As the problems persisted, the ports adopted a new queuing system for incoming cargo carriers in November 2021 to improve safety and air quality in the region.

The tactic didn’t solve the backups but alleviated traffic near the Los Angeles-area ports, cutting down on some smog-inducing emissions that were pouring from waiting ships.

But with more than 100 ships parked off the shores and engines idling, the region saw more than 40-percent increase in emissions during the shipping crisis, the South Coast Air Quality Management District said in a statement.

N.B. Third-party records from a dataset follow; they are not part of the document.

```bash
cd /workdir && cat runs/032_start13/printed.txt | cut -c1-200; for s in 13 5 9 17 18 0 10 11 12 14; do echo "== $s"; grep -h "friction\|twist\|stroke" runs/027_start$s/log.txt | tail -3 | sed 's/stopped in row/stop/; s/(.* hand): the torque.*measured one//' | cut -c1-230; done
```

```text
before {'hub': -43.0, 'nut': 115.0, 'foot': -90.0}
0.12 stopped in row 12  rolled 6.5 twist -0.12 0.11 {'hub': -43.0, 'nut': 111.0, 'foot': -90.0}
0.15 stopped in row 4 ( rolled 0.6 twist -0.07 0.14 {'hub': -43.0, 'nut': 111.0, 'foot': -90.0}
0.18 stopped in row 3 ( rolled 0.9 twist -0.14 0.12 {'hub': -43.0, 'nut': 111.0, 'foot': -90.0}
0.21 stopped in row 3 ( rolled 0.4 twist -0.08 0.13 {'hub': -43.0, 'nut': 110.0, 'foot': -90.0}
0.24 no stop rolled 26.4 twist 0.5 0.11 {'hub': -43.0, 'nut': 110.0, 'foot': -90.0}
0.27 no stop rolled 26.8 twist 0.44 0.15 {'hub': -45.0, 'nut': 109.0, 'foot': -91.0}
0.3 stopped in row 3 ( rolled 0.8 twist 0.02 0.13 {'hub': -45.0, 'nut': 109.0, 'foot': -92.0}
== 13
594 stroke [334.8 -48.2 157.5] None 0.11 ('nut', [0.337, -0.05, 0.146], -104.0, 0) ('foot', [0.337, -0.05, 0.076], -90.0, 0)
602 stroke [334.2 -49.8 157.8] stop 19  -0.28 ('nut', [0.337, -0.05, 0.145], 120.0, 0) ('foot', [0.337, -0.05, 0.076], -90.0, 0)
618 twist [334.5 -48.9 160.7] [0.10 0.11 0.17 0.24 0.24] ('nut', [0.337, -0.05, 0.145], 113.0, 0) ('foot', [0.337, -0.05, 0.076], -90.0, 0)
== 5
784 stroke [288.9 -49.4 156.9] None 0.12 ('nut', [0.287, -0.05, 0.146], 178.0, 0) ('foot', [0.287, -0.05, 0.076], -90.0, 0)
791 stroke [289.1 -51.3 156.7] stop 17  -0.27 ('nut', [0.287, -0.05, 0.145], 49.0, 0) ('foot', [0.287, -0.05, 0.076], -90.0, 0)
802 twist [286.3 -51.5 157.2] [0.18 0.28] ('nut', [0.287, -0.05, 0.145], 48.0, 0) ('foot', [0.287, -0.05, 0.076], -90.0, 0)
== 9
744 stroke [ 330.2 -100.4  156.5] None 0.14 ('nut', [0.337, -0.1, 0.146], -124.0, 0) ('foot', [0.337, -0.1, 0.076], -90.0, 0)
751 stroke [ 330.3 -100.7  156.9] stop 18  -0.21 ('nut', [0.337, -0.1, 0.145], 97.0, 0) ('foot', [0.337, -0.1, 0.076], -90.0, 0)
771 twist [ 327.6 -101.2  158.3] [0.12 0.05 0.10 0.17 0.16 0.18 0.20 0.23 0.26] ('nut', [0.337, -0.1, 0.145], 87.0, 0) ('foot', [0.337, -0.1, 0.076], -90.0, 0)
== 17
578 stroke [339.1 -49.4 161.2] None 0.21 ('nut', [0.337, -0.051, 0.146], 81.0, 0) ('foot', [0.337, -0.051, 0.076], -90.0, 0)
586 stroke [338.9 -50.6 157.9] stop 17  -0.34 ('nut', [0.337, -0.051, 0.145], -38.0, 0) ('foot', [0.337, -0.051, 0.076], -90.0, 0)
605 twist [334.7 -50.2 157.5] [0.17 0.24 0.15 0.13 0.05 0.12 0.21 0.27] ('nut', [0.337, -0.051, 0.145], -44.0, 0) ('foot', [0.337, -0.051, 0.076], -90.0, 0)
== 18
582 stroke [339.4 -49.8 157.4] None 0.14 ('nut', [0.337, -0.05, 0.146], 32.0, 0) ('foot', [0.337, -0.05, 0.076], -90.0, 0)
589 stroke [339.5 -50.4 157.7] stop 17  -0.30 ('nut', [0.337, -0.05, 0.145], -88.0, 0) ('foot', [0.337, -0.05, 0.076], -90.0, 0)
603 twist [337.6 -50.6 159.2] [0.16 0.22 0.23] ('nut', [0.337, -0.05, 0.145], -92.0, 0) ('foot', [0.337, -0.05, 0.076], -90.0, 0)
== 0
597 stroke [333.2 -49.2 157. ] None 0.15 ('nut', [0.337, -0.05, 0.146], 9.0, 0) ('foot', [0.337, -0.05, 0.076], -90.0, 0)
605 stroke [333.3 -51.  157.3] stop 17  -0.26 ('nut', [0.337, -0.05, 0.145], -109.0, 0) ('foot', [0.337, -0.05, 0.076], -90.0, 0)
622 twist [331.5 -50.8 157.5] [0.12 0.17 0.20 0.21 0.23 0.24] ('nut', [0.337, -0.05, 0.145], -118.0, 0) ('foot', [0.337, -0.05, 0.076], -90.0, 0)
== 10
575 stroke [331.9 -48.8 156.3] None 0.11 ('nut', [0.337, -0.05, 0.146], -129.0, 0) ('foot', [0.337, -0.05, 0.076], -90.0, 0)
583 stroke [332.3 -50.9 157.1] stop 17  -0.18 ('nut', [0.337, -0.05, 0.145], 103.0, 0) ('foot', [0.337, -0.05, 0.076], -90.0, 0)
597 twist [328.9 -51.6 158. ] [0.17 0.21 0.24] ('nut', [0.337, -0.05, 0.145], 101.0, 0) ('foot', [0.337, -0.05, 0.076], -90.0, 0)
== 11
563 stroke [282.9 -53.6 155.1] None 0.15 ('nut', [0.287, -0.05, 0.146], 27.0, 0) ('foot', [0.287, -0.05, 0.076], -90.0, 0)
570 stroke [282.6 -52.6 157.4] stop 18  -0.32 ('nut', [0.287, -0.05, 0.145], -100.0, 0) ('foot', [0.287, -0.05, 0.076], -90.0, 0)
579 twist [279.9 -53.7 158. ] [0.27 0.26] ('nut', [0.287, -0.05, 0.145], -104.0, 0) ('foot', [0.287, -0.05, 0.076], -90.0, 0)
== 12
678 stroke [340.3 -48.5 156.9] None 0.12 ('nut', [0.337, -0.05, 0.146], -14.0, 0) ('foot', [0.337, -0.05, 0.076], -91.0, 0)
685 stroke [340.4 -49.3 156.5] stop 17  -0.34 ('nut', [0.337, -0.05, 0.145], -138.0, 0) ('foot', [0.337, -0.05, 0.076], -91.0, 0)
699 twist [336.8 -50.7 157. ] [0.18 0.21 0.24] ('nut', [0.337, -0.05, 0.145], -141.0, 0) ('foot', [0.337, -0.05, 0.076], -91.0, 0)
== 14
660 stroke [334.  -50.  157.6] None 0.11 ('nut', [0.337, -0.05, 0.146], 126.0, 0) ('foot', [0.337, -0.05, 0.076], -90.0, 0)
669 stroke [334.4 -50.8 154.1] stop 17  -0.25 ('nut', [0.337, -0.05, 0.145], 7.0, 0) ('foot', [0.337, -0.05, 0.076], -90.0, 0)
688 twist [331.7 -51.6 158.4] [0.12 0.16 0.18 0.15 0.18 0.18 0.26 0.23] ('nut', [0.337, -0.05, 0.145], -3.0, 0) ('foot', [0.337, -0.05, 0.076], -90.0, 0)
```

The new system allowed ships to call the ports ahead of time to be assigned a berthing time. As a result, ships spread out across the Pacific Ocean as they waited, with many choosing to stand by off the coast of Mexico.

Supply Chain
A semi-truck arrives to the Port of Long Beach on Oct. 14, 2021. (John Fredricks/The Epoch Times)

Many shippers also chose to reroute to other U.S. ports during the height of the crisis, increasing delays at the East and Gulf ports that continued this month.

A survey by American Shipper—a shipping industry news site analyzing global supply-chain trends—reports 59 container ships were waiting off North American ports Nov. 22, mainly on the East and Gulf coasts, according to a shipping industry news site Freightwaves.

The largest backlog was off the Port of Savannah, Georgia, with 28 ships in line, the site reported.

As cargo diverted to other ports, imports began to plummet in Los Angeles and Long Beach. In October, Los Angeles port officials reported a 28-percent decrease and the lowest volume in 13 years. Long Beach imports also dropped 24 percent last month.